By Suzanne Leigh, Medical Tribune News Service
New evidence suggests that inflammation can trigger heart
disease and is present even in people who eat a healthy diet and
have good lifestyle habits.
Research also indicates that this inflammation can be controlled
by cholesterol-lowering drugs, according to Dr. Paul M. Ridker,
reporting in Tuesday's issue of Circulation: Journal of the
American Heart Association.
In a study tracking 472 heart-attack patients randomly chosen to
receive either a placebo or cholesterol-lowering medication, Ridker
and his colleagues found that the drug Pravachol (pravastatin)
successfully lowered levels of C-reactive protein (CRP), a chemical
marker for inflammation.
``This drug appears to have an effect beyond lowering the bad
[low-density lipoprotein or LDL] cholesterol,'' said Ridker,
co-director of cardiovascular research at the Brigham and Women's
Hospital in Boston.
Ridker's team found that CRP levels increased among those in the
placebo group even in cases where patients had successfully lowered
their cholesterol with diet and exercise programs. After five years
of treatment, the CRP level of the drug-treated group was 38
percent lower than the placebo group.
An earlier study, also conducted by Ridker, of nearly 40,000
healthy postmenopausal women found that those with the highest
levels of CRP had five times the risk of developing heart disease
than those with lower levels of the protein.

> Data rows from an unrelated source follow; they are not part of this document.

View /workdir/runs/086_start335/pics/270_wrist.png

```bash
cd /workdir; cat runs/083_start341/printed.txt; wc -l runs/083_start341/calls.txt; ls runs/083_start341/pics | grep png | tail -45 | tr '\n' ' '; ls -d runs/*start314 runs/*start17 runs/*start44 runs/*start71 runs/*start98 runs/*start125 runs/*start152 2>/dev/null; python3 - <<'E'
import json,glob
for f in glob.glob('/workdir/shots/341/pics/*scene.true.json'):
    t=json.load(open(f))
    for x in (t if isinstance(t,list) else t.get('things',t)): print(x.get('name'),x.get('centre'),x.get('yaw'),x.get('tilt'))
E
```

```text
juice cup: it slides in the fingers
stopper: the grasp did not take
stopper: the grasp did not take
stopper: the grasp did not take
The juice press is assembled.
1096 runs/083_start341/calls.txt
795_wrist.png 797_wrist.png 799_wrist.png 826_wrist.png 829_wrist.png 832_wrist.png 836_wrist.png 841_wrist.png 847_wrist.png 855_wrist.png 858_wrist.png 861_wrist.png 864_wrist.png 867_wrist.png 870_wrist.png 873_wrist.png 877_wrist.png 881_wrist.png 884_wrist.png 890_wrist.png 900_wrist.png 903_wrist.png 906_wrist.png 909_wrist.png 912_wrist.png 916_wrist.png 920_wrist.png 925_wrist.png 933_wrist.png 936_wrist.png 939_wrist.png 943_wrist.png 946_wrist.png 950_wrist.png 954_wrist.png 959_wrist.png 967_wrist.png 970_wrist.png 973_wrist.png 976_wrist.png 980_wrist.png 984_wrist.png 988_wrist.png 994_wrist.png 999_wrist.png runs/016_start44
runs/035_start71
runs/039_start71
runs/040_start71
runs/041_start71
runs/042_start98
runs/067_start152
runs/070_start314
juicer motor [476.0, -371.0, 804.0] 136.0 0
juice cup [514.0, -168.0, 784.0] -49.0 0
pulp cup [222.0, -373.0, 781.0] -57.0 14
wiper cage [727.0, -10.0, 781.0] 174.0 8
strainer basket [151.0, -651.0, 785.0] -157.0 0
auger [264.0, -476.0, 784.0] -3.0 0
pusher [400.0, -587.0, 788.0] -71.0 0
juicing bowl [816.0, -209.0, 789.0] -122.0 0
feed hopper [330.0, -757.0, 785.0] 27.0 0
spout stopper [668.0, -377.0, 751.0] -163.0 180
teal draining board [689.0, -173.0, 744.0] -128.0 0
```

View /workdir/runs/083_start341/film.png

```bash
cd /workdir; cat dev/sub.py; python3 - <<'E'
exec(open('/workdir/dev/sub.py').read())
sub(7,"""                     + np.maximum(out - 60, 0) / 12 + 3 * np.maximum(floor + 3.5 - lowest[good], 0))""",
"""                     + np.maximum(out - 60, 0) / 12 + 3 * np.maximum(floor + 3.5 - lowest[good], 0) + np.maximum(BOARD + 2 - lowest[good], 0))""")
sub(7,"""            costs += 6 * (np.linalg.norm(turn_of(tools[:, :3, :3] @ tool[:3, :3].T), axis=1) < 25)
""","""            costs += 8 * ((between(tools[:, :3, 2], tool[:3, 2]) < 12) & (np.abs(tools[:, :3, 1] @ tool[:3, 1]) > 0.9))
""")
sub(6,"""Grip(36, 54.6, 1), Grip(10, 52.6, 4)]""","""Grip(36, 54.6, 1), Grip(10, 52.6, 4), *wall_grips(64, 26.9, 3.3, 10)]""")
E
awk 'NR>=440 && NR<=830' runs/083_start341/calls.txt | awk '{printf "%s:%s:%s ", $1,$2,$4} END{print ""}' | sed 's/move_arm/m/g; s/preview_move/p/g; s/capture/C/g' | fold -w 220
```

Even among women who were nonsmokers, had healthy cholesterol
levels and no family history of heart disease, high levels of CRP
were found in some cases, Ridker noted in the 1998 study also
published in the journal Circulation.
Commenting on his latest study, Ridker said that highly
sensitive CRP tests are expected to be on the market by the end of
the year. These tests may be used to determine if
cholesterol-lowering drugs could be beneficial in those patients
who do not have any of the standard risk factors for heart disease.
It is not known what causes the inflammation that is believed to
prompt heart disease, but ultimately we may find that ``[heart
disease is] an inflammatory disease in the same way that we
currently consider rheumatoid arthritis to be an inflammatory
disease,'' said Ritker.
An earlier study by different researchers had rejected the idea
that heart disease might be the result of an individual's exposure
to infectious organisms.
A 1998 study led by Dr. Jeffrey L. Anderson, former chief of
cardiology of LDS Hospital in Salt Lake City, found that levels of
CRP were on average more than twice as high in patients with heart
disease than in healthy patients. Among patients who had a heart
attack, the level was approximately four times higher.
``In addition we found a high rate of antibodies to infectious
agents in our patients, but these agents were also highly prevalent
in our [healthy participants]'' said Anderson.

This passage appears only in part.